さて、窪田さんによると、ミスター・ケリーズはもう開店20年になるという老舗なんである。 数年のブランクがありながらこのギョーカイにもどってきたという窪田さん。クールなルックスに似合わず、音楽の話になると、いや徐々に熱を帯びてくるんですね。「ジャズのことは詳しくないです」といいながらも、演奏を創りあげていく感じの東京のライブスタイルと、それに比べるとセッション色が濃い関西のスタイルの違いなどなど、とても興味深い。ブッキングも担当するという最前線にいればこその言葉はさすがに説得力がある。 ミスター・ケリーズでは、ジャズだけでなく、いろんなスタイルのライブを聴くことができる。スケジュール表をじっくり見ていると、なかにはカントリーなんてのもあるし、シャンソンのライブの日もあるそうだ。僕なんかはジャズシンガーとして認識しているジャネットさんのライブではディープ・パープルのナンバーも聴けるのだとか!中でも窪田さんはフュージョンがお好きだそうで、その方面のブッキングも積極的にしているということだ。このサイトの「What's jazz?」でもおなじみのクリスさんは、よく終電で窪田さんを目撃するらしい。いや、帰宅途中なわけじゃなくて(笑)、その時間からライブを聴きに行くという熱心さ。すばらしいですねー!
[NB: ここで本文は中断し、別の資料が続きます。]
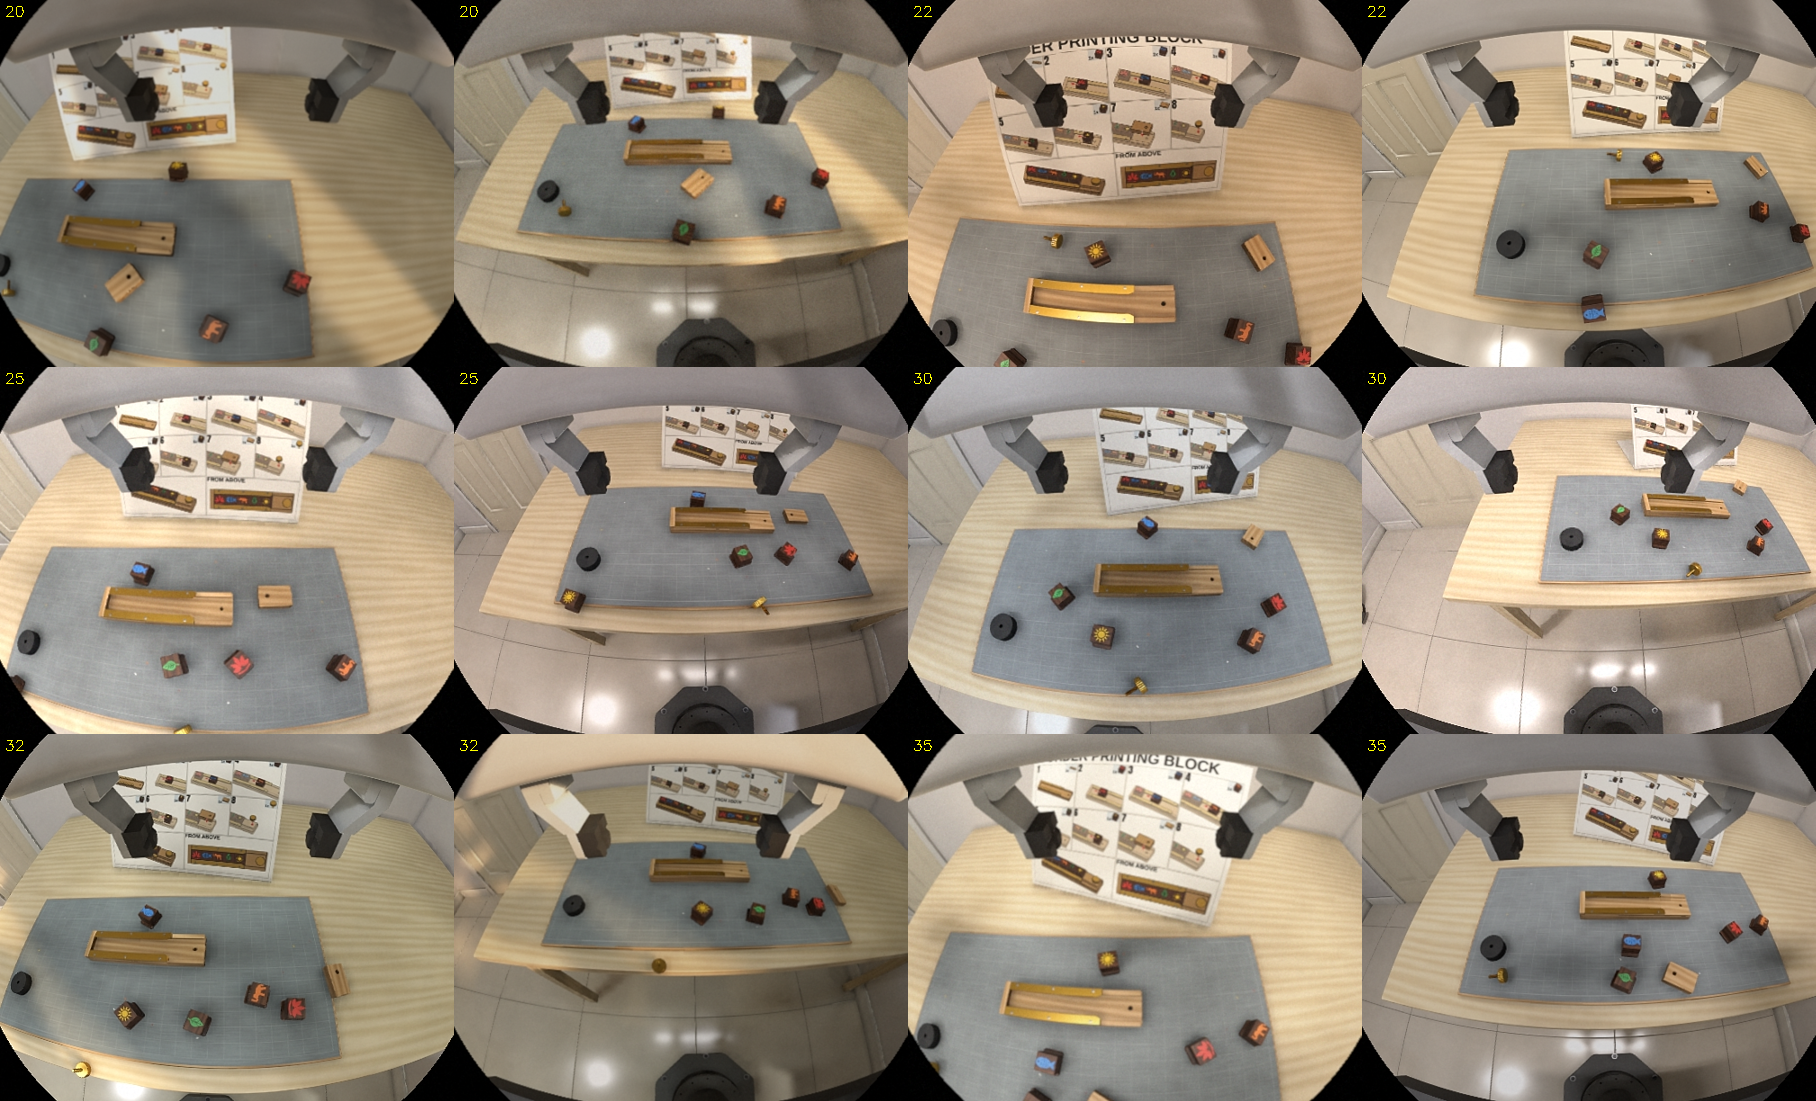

さて、そろそろライブ開演も近づいてきた。ライブスペースであるミスター・ケリーズに席を移すと、早くも客席はほぼ埋まっている。 今日の演奏はNEWYORK STANDARDS QUARTET。ベースの井上陽介さんを中心とするカルテットである。リハーサルを終えた井上さんたちも、ボチボチ呑み始めているお客さんと言葉を交わしたりしている。ゆったり呑んだり食べたりしながらライブを待ってるってのはマコトに気分のいいもんですね。メニューを見ると、ま、ビールの類は当然としても、ワインなどの充実度がかなりうれしい。見渡してみると、おっ、ボトルでワインが置かれているテーブルがけっこうある。女性同士の席にも、一人で来られているらしい席にもワインボトルが立っている。いやあ、いい雰囲気ですねえ、落ち着いた、豊かな空気が天井の高い空間全体を包みこんでいる。

ライブは静かに始まった。 あれ?こんなもん?なんて思ったのはちょっと早計に過ぎた。個人的な印象で言うと、リズム職人・ジーン・ジャクソンさん、ピアノの哲学者・デビッド・バークマンさん、日本語もお上手なサックスの親善大使・ティム・アマコストさん、そして、ベースプレイとは正反対?なんともチャーミングな井上陽介さん。さすがにニューヨークの香り…と思う僕は単純すぎるにしても(笑)、演奏はだんだん盛り上がり、最後の曲では白熱ということばがふさわしいソロ回し!さすが!でも、とても響きが自然でうるさくないんですね。 正直なところ、やたら音が大きくて話もできないお店もあるんですがね、こんなに近くで聞いていても充分に話ができるし演奏も楽しめる。そういえば、先程の窪田さんも「ウチの自慢は音響です。音響は技術だけでは限界がありますが、機材はしっかり選んでます」とおっしゃていた。なるほどなあ…。 そういえば、少し前にはあの「ナニワエキスプレス」の!!ライブがあったそうだ。おそらく今日の演奏とは正反対のサウンド(笑)、いったいどんないい音で聴けたのか…。聞き逃したのがとても残念だ。

理想を言うなら。 ライブ前に、サイドバーでまずイッパイ。くつろいだところでミスター・ケリーズで食事とお酒、充分に演奏を楽しんだら、またサイドバーに戻って仕上げのイッパイを。ま、個人的には、となりにかわいい女のコがいてほしいところだけど、もし一人でも、この流れをゆったりくつろいで味わいたい。いや、それこそオトナならではの楽しみだろう。